How do you calculate the free energy change for the acetyl phospahate hydrolysis in a solution of 2 mM acetate, 2 mM phosphate and 3 nM acetyl phosphate. The standard state free energy of hydolysis of acetyl phosphate is /\G = -42.3 kJ/mol.

To calculate the free energy change (\(\Delta G\)) for the hydrolysis of acetyl phosphate in the given solution, you can use the equation:

\(\Delta G = \Delta G^\circ + RT \cdot \ln(Q)\)

Where:
- \(\Delta G\) is the free energy change for the reaction
- \(\Delta G^\circ\) is the standard state free energy change
- \(R\) is the gas constant (8.314 J/(mol·K) or 0.008314 kJ/(mol·K))
- \(T\) is the temperature in Kelvin
- \(Q\) is the reaction quotient

First, convert the standard state free energy change to the same units as the concentration. Since the concentrations are given in millimoles (mM) and nanomoles (nM), convert \(\Delta G^\circ\) to kJ/mol:

\(\Delta G^\circ = -42.3 \, \text{kJ/mol}\)

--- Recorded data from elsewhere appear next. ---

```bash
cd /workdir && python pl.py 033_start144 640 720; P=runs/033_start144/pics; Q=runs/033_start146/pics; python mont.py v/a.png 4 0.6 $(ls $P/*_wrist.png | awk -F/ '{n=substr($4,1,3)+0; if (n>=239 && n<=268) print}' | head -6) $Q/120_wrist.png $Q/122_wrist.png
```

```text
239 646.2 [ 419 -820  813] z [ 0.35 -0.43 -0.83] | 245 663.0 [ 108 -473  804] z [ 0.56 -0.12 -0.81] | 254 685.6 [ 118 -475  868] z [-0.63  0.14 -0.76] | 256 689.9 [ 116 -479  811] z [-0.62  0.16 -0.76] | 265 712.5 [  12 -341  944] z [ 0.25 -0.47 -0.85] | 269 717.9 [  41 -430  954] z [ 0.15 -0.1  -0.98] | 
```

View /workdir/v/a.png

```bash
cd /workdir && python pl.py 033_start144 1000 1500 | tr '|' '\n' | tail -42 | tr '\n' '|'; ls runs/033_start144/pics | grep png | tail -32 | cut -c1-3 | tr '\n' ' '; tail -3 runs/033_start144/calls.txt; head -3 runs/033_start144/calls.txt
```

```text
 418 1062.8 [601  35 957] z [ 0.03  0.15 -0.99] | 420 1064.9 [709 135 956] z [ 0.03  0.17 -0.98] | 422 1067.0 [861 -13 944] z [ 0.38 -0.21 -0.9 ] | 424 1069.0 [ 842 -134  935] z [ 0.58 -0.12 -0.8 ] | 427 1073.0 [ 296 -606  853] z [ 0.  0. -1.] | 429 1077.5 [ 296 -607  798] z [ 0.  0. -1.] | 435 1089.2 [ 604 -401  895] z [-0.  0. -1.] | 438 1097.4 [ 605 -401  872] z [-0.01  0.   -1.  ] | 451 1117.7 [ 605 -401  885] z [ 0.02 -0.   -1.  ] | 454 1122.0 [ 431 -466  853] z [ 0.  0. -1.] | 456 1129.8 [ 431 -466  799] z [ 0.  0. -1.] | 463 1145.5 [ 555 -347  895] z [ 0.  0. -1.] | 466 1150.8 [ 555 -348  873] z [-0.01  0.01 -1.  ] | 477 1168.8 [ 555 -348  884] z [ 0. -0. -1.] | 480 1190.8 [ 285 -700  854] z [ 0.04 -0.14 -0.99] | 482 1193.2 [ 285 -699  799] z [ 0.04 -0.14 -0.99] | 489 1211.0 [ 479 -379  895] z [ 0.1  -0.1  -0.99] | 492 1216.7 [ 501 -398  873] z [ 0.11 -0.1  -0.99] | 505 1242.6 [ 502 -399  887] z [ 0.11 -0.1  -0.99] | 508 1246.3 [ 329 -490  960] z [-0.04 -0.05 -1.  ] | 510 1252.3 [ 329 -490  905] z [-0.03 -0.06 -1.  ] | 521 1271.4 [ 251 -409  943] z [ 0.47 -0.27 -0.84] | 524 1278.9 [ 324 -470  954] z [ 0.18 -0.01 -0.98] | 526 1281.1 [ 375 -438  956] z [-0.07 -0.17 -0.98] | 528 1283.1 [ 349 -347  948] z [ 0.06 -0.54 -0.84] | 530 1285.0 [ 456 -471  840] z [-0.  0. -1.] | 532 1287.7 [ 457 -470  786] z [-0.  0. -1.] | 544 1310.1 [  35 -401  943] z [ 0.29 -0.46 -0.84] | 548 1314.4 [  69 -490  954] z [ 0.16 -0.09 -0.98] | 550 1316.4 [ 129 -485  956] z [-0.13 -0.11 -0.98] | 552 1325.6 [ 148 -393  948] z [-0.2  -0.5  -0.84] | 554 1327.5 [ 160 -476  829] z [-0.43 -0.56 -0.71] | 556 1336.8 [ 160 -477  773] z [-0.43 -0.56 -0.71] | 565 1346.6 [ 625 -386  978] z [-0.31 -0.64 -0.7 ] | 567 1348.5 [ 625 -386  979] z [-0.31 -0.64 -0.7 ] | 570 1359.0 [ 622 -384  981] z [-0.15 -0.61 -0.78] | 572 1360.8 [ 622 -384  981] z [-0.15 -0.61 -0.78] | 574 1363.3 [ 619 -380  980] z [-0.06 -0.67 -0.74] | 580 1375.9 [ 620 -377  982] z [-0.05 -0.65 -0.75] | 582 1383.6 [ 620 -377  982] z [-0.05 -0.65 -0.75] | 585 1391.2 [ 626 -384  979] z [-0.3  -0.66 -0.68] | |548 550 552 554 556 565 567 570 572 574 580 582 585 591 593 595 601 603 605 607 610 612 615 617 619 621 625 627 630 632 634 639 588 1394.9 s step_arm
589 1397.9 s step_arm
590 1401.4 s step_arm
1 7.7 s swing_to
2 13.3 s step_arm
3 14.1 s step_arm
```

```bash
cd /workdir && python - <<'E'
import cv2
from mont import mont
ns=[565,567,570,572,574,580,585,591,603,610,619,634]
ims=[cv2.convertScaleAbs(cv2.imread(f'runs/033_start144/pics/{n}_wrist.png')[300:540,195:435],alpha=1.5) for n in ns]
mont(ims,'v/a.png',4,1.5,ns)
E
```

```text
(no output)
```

Next, substitute the given values into the equation. The temperature \(T\) needs to be in Kelvin, so you'll need to convert it if it's given in a different unit:

\(\Delta G = -42.3 \, \text{kJ/mol} + (0.008314 \, \text{kJ/(mol·K)}) \cdot \ln(Q)\)

Now, calculate the reaction quotient \(Q\) by dividing the product of the concentrations of the products by the product of the concentrations of the reactants:

\(Q = \frac{{[\text{acetate}] \cdot [\text{phosphate}]}}{{[\text{acetyl phosphate}]}}\)

Substitute the given concentrations into the equation:

\(Q = \frac{{2 \, \text{mM} \cdot 2 \, \text{mM}}}{{3 \, \text{nM}}}\)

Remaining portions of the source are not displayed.